17:30 Welcome / DevOps Finland & Gofore

17:45 From DevOps Teams to Platform Teams, and what did we solve? / Jacob Lärfors, Consultant @ Verifa

18:30 *** break ***

18:45 Key Elements of Disaster Recovery Plan / Rajasekar Mohan, Principal Software Architect @ Ekahau

19:30 *** break***

19:45 How Haskell Gets Delivered: An Overview of the GHC Value Chain / Bryan Richter @ Haskell Foundation

20:30 Free Discussion

21:00 Closing-up

From DevOps Teams to Platform Teams, and what did we solve?

DevOps was never intended to be a role, and certainly not the function of a team. However, many organisations looking to implement DevOps did what they do best: create a function around it and start a team. One can argue, however, that DevOps teams did ultimately have a positive impact. Since Platform Engineering became the latest hype, many teams are being rebranded from “DevOps” to “Platform” with an apparent focus on Developer Experience. With this new buzzword, can we finally figure out what DevOps teams were supposed to do?

Jacob is a pragmatic engineer who enjoys helping teams with all things continuous and cloud.

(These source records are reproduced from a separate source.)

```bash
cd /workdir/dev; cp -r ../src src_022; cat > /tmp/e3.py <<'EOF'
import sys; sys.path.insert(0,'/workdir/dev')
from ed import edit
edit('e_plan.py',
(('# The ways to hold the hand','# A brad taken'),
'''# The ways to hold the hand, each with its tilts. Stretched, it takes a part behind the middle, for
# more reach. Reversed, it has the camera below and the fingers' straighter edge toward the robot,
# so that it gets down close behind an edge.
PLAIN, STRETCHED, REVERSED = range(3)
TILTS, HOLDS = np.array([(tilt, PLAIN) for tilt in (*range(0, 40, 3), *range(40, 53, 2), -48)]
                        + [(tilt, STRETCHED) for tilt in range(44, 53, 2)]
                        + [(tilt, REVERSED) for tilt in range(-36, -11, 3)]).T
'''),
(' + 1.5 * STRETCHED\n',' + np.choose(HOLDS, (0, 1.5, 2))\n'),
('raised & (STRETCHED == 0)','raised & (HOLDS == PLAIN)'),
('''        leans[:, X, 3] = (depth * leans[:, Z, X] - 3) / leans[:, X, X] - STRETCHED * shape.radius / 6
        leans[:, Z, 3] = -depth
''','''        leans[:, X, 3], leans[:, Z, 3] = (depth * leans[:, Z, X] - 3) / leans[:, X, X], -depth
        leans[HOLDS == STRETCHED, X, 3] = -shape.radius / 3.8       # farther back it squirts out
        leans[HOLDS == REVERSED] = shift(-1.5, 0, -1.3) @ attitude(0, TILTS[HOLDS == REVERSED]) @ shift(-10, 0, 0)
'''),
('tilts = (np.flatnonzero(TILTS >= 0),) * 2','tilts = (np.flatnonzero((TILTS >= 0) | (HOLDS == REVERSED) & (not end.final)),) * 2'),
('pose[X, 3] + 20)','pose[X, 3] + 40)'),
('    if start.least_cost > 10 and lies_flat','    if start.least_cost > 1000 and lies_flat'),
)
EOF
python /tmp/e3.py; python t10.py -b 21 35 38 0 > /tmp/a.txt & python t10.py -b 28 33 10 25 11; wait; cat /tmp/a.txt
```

Key Elements of Disaster Recovery Plan

Disaster recovery (DR) is the process of restoring an organisation’s IT systems and data after a disaster. A disaster can be any event that disrupts business operations, such as a natural disaster, a cyberattack, or a hardware failure. A disaster recovery plan (DRP) is a document that outlines the steps that an organisation will take to recover from a disaster.

A disaster recovery plan is an essential part of any organization’s risk management strategy. By having a DRP in place, an organisation can minimise the financial and operational losses that can result from a disaster.

Rajasekar Mohan, Principal Software Architect, Ekahau
linkedin.com/in/rajasekar-mohan-8076726a
https://cloudsneakpeekbyraj.blogspot.com/p/essentials-of-cloud-architecture-cloud.html

How Haskell Gets Delivered: An Overview of the GHC Value Chain

Like all active programming languages, Haskell continually gets new core features, bug fixes, and performance improvements. But how do these benefits get into the hands of users? I'll explore the GHC value chain, describing the steps involved in making Haskell dreams become a reality. I'll point out some of the existing pain points and steps I have taken to alleviate them. We'll also see how even though DevOps is usually applied to continuous services, it works equally well delivering software artifacts like a compiler. And maybe Haskell should be considered more of a continuous service, anyway?

Bryan started programming mobile apps on an HP-48 graphing calculator in 1998. Since then, he studied some physics, did some traveling on a bicycle, wrote some web apps, and moved halfway around the world. He has programmed professionally with Haskell since 2014 and focused on DevOps since coming to Finland in 2018. As DevOps Engineer for the Haskell Foundation, his mission has been improving the GHC CI experience for maintainers and contributors.